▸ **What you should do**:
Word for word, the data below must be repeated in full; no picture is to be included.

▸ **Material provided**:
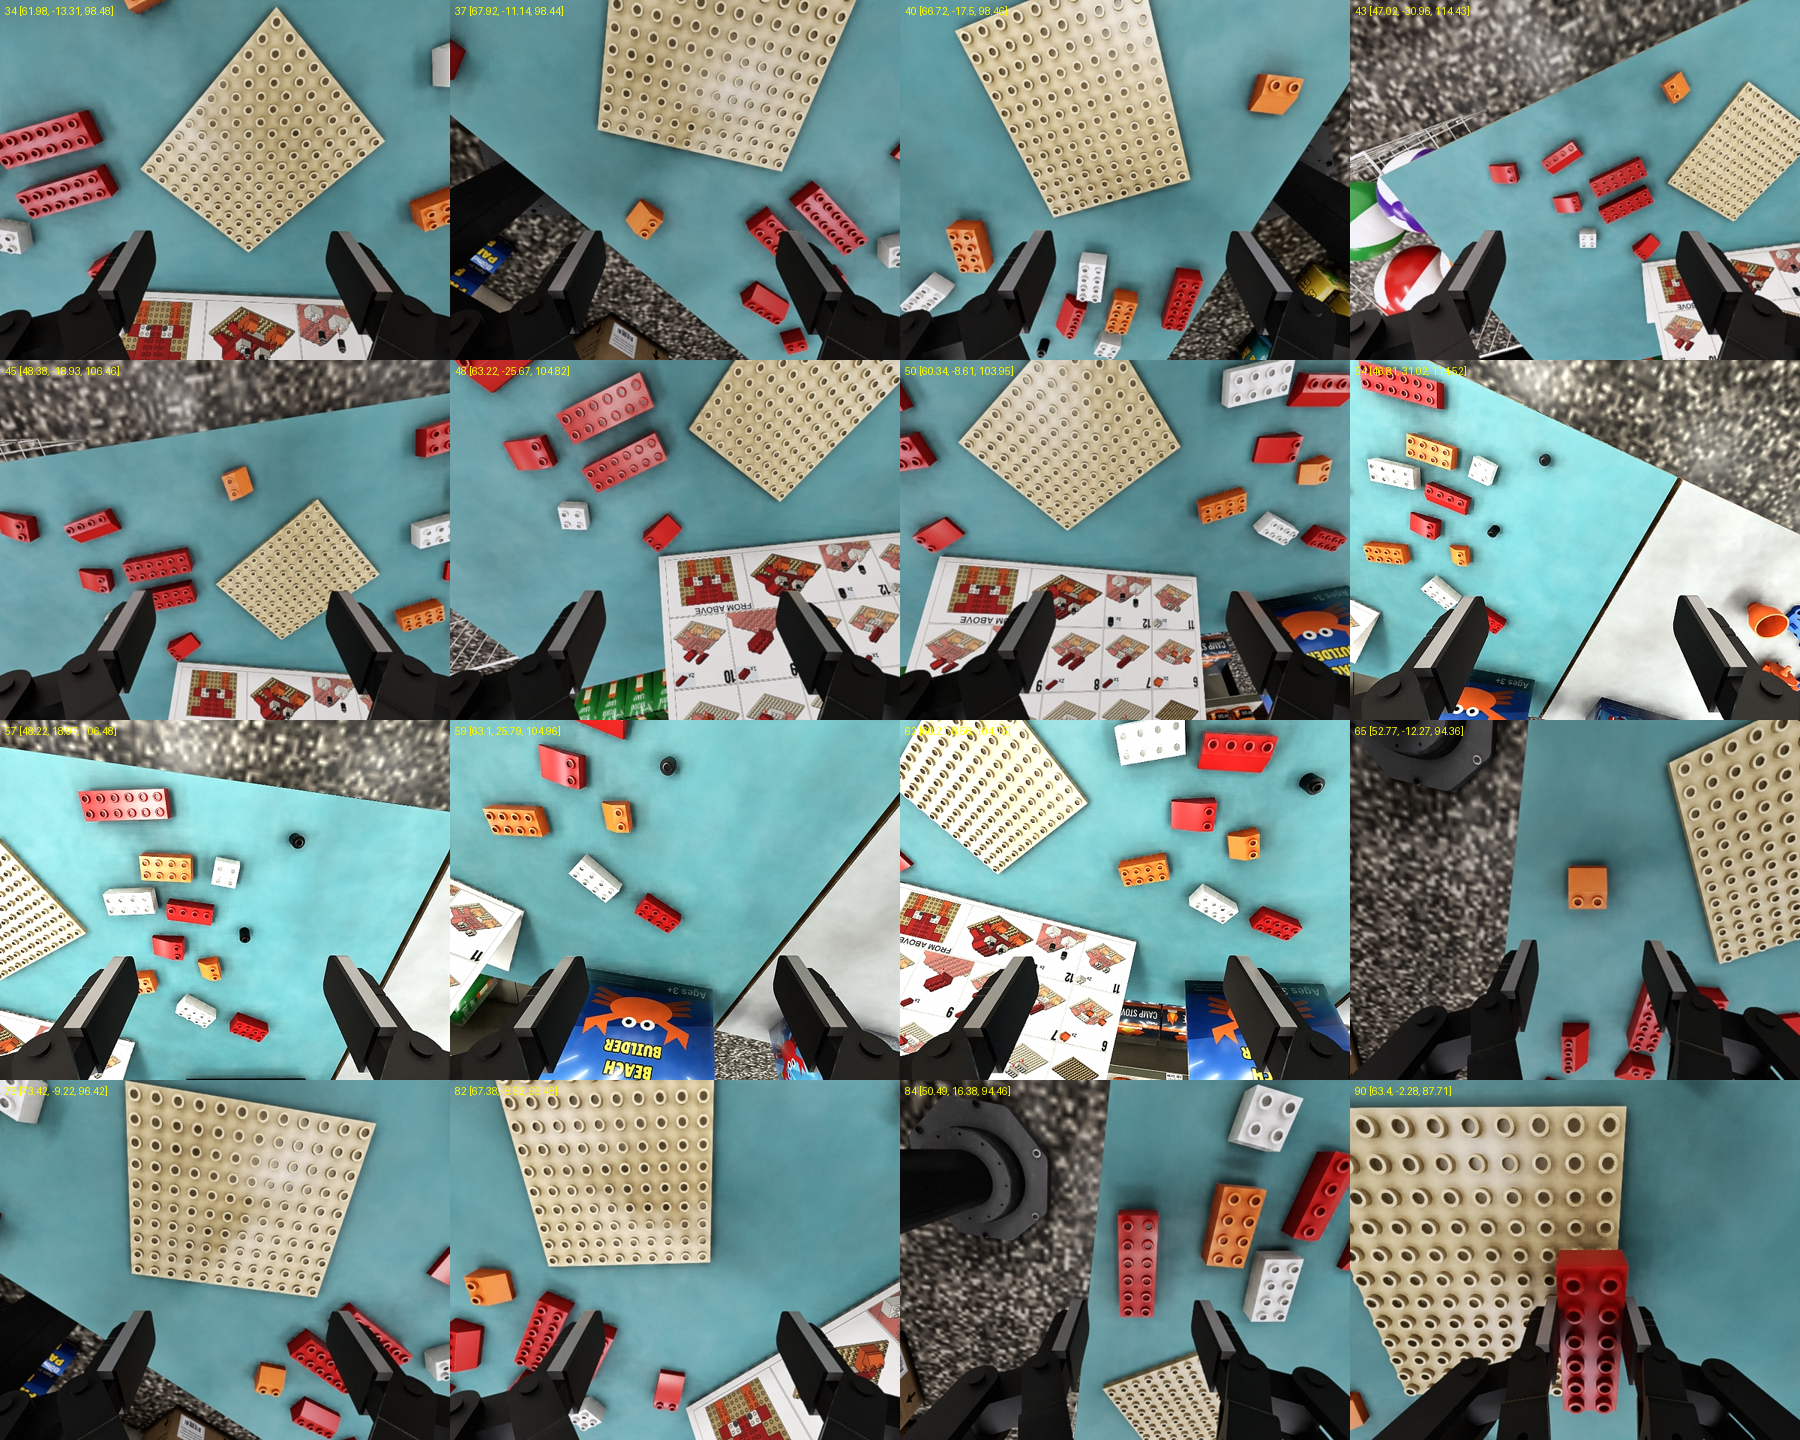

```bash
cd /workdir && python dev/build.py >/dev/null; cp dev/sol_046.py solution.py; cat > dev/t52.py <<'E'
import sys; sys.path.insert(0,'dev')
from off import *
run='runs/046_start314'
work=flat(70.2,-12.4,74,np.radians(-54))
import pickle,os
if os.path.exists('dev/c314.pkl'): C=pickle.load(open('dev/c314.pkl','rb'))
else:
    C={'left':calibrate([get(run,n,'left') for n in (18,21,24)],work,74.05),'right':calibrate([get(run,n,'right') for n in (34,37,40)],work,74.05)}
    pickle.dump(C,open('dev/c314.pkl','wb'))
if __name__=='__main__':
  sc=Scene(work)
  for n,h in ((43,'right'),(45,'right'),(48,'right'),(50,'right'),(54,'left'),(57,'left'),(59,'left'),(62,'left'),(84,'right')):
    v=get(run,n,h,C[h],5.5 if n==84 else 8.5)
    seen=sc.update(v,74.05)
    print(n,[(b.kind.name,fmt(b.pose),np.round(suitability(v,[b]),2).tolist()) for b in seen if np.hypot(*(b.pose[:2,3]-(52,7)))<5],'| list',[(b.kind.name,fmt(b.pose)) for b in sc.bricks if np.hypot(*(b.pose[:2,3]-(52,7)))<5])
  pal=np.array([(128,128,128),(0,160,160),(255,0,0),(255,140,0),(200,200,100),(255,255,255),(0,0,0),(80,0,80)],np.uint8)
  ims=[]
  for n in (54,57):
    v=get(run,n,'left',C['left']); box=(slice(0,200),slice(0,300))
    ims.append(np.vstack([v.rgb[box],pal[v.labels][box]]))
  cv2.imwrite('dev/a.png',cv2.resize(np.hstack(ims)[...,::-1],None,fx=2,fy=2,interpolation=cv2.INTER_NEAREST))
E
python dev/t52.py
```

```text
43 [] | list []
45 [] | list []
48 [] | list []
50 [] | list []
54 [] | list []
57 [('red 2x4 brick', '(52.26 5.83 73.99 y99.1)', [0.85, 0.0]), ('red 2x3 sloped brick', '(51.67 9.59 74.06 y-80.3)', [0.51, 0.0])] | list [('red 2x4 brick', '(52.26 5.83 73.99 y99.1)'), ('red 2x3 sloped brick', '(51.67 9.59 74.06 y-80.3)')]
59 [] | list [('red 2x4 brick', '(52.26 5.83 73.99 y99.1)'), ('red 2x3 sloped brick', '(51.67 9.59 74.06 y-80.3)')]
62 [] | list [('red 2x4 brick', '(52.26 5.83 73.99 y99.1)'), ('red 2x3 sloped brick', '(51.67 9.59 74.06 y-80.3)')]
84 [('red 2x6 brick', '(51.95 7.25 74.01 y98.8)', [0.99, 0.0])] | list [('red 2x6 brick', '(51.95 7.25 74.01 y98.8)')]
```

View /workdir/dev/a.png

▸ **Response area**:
```bash
cd /workdir && python dev/build.py >/dev/null; cp dev/sol_046.py solution.py; cat > dev/t52.py <<'E'
import sys; sys.path.insert(0,'dev')
from off import *
run='runs/046_start314'
work=flat(70.2,-12.4,74,np.radians(-54))
import pickle,os
if os.path.exists('dev/c314.pkl'): C=pickle.load(open('dev/c314.pkl','rb'))
else:
    C={'left':calibrate([get(run,n,'left') for n in (18,21,24)],work,74.05),'right':calibrate([get(run,n,'right') for n in (34,37,40)],work,74.05)}
    pickle.dump(C,open('dev/c314.pkl','wb'))
if __name__=='__main__':
  sc=Scene(work)
  for n,h in ((43,'right'),(45,'right'),(48,'right'),(50,'right'),(54,'left'),(57,'left'),(59,'left'),(62,'left'),(84,'right')):
    v=get(run,n,h,C[h],5.5 if n==84 else 8.5)
    seen=sc.update(v,74.05)
    print(n,[(b.kind.name,fmt(b.pose),np.round(suitability(v,[b]),2).tolist()) for b in seen if np.hypot(*(b.pose[:2,3]-(52,7)))<5],'| list',[(b.kind.name,fmt(b.pose)) for b in sc.bricks if np.hypot(*(b.pose[:2,3]-(52,7)))<5])
  pal=np.array([(128,128,128),(0,160,160),(255,0,0),(255,140,0),(200,200,100),(255,255,255),(0,0,0),(80,0,80)],np.uint8)
  ims=[]
  for n in (54,57):
    v=get(run,n,'left',C['left']); box=(slice(0,200),slice(0,300))
    ims.append(np.vstack([v.rgb[box],pal[v.labels][box]]))
  cv2.imwrite('dev/a.png',cv2.resize(np.hstack(ims)[...,::-1],None,fx=2,fy=2,interpolation=cv2.INTER_NEAREST))
E
python dev/t52.py
```

```text
43 [] | list []
45 [] | list []
48 [] | list []
50 [] | list []
54 [] | list []
57 [('red 2x4 brick', '(52.26 5.83 73.99 y99.1)', [0.85, 0.0]), ('red 2x3 sloped brick', '(51.67 9.59 74.06 y-80.3)', [0.51, 0.0])] | list [('red 2x4 brick', '(52.26 5.83 73.99 y99.1)'), ('red 2x3 sloped brick', '(51.67 9.59 74.06 y-80.3)')]
59 [] | list [('red 2x4 brick', '(52.26 5.83 73.99 y99.1)'), ('red 2x3 sloped brick', '(51.67 9.59 74.06 y-80.3)')]
62 [] | list [('red 2x4 brick', '(52.26 5.83 73.99 y99.1)'), ('red 2x3 sloped brick', '(51.67 9.59 74.06 y-80.3)')]
84 [('red 2x6 brick', '(51.95 7.25 74.01 y98.8)', [0.99, 0.0])] | list [('red 2x6 brick', '(51.95 7.25 74.01 y98.8)')]
```

View /workdir/dev/a.png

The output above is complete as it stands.